The Prosecution’s Gambit: Evidence Overload and Political Tightropes

Evidence: Precision with Gaps

On April 30, 2025, Khan unveiled 139 evidence items, split into four packages (Philippine Star):

  • 28 contextual elements
  • 85 on modes of liability under Article 25(3)
  • 1 Davao murder
  • 15 Barangay Clearance Operation killings

The 85 liability items aim to nail Duterte for ordering or abetting crimes, but the single Davao item feels thin for the DDS’s alleged body count. The 15 Barangay items lean on NGO reports, clashing with Manila’s 6,000-death figure versus HRW’s 30,000. This gap could let the defense question credibility if state records are deemed “official.”

Sovereignty vs. Justice

Khan walks a tightrope. Duterte’s allies frame the ICC as a neocolonial intruder, risking domestic backlash. The prosecution must cast the case as universal justice, not Western overreach, while addressing NGO-state data discrepancies to avoid fueling sovereignty gripes.


Rome Statute Realities: No Escape Hatch

The defense’s jurisdictional arguments are a willful misreading. Article 12(2) grants ICC authority over state party territory, and Article 127(2) ensures withdrawal doesn’t erase past crimes. Burundi (2017) seals this logic (Burundi ICC). Duterte’s “no legal basis” claim is as flimsy as arguing rain stops falling once you’re indoors.

The prosecution, however, isn’t bulletproof. Its NGO-heavy death tolls risk scrutiny under Article 17’s complementarity principle, which favors state investigations unless proven sham. Manila’s weak probes likely qualify, but Khan must explicitly prove this to fend off defense counterattacks.

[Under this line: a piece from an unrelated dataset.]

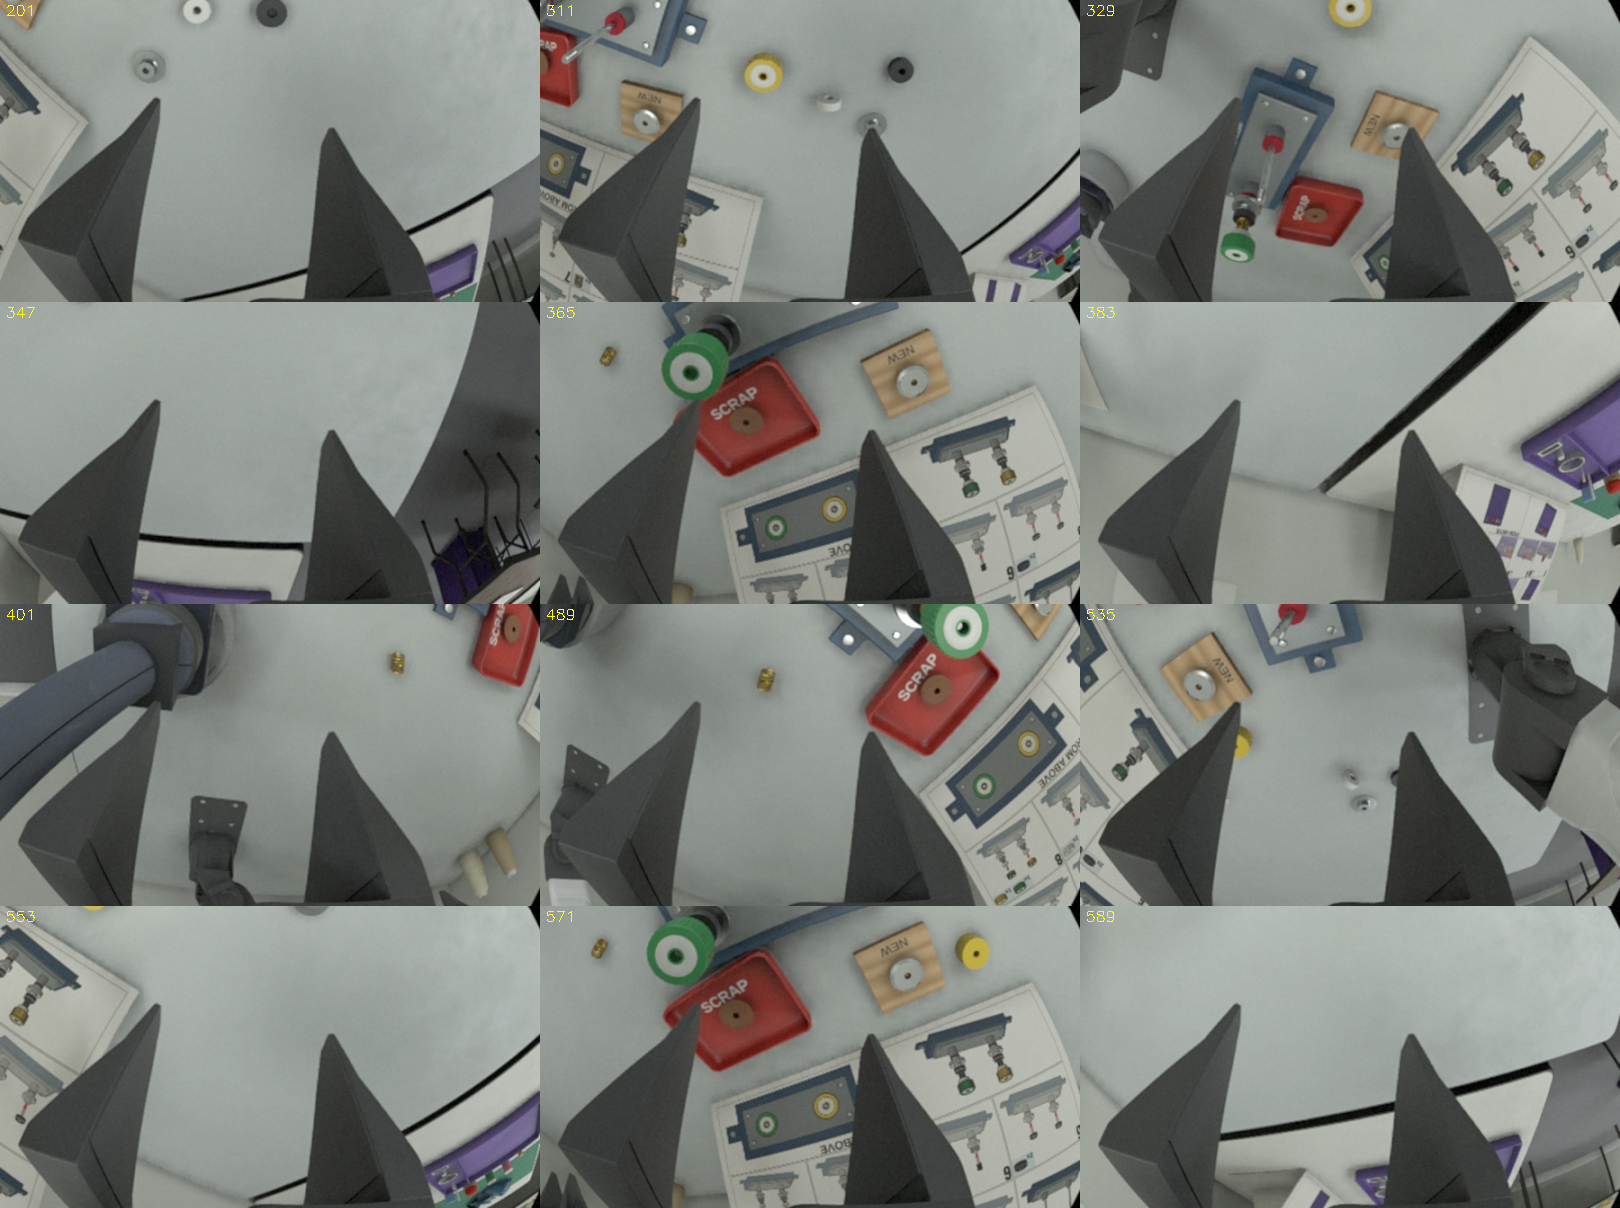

Recommendations: Cutting Through the Fog

  • To the ICC: Expedite proceedings with strict motion deadlines. Keep the September 23, 2025, hearing on track, signaling no tolerance for procedural games.
  • To the Prosecution: File a preemptive motion affirming jurisdiction, citing Burundi and Article 127(2). Address evidence gaps (e.g., the lone Davao item) and reconcile NGO-state data to blunt credibility attacks.
  • To Observers: Scrutinize the September hearing for judicial bias or political pressure. Ensure the Pre-Trial Chamber’s rulings align with Burundi and Rome Statute precedents.

The Verdict Isn’t In, But the Playbook Is Clear

Duterte’s defense is running a dictator’s greatest hits: dodge, demonize, delay. But the ICC, wielding the Rome Statute and a mountain of evidence, isn’t a pushover. Khan’s case, despite gaps, can prove Duterte’s role in industrialized murder. As September 2025 nears, the Court must stay sharp, slicing through procedural noise to deliver what Duterte dreads: accountability. For the drug war’s victims, anything less is betrayal.


Disclaimer: This is legal jazz, not gospel. It’s all about interpretation, not absolutes. So, listen closely, but don’t take it as the final word.